Premiera, jak to zwykle bywa przy okazji ostatnich chińskich propozycji, odbyła się w Państwie Środka. Najwyraźniejszą zmianą w nowej „eSce” jest wspomniany już we wstępnie redesign. Powrót do korzeni, ale już z uwzględnieniem poprawek i zebranego na przestrzeni lat know-how. Szybko przypomnę, że pierwsza konstrukcja – właśnie z panelem na zewnątrz – miała dość sporą obsuwę czasową, prawdopodobnie z uwagi na niespodziewane problemy związane z unikatową konstrukcją.

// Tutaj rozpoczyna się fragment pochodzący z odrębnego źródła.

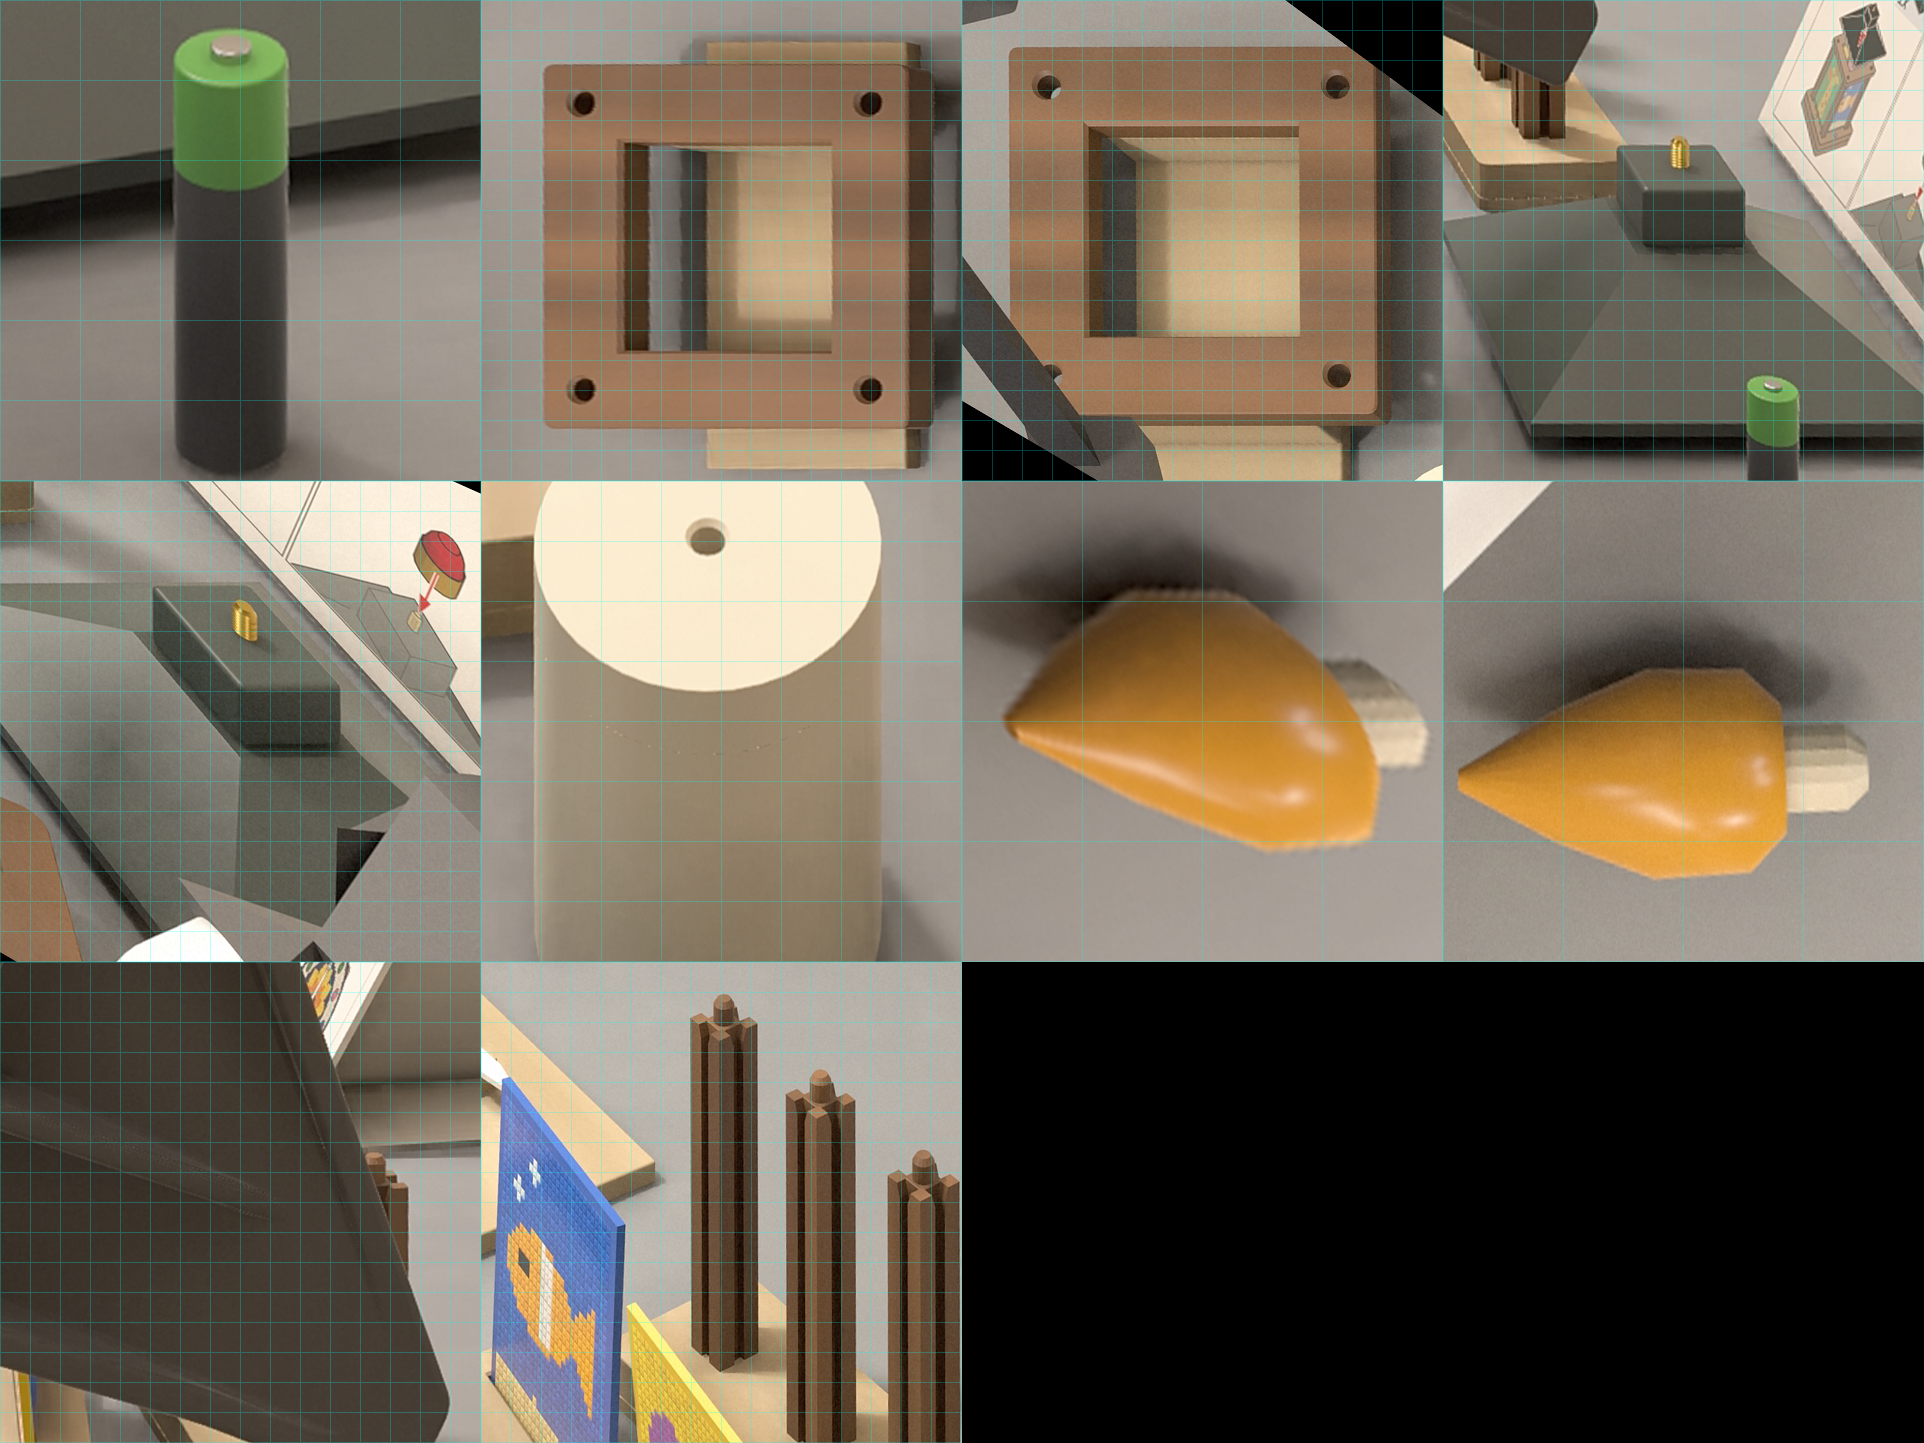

Wszyscy rywale oferowali składane do środka smartfony. Huawei chce się na ich tle nieco wyróżnić. Z nowego-starego podejścia cieszyłbym się bardziej, ale chyba nie ma sobie co zawracać głowy Matem Xs 2 z dwóch powodów. Pewnie nie pojawi się poza Chinami, a jak już to bez usług Google (zresztą system jest HarmonyOS). Mogę jedynie podziwiać rozwiązania zastosowane w nowej jednostce. W najnowszej propozycji postarano się bardziej o działanie grzbietu. Po otwarciu wyświetlacza jego powierzchnia ma być równiejsza, szczególnie w miejscu zgięcia. Mechanizm powinien być też wytrzymalszy.

Jest wsparcie rysika M Pen 2s, ale w przeciwieństwie do bezpośredniego konkurenta – Galaxy Z Fold 3 – nie jest to kompaktowe cyfrowe „piórko”, które schowamy w specjalnie do tego przeznaczonego slotu (ponoć w Fold 4 tego elementu zabraknie).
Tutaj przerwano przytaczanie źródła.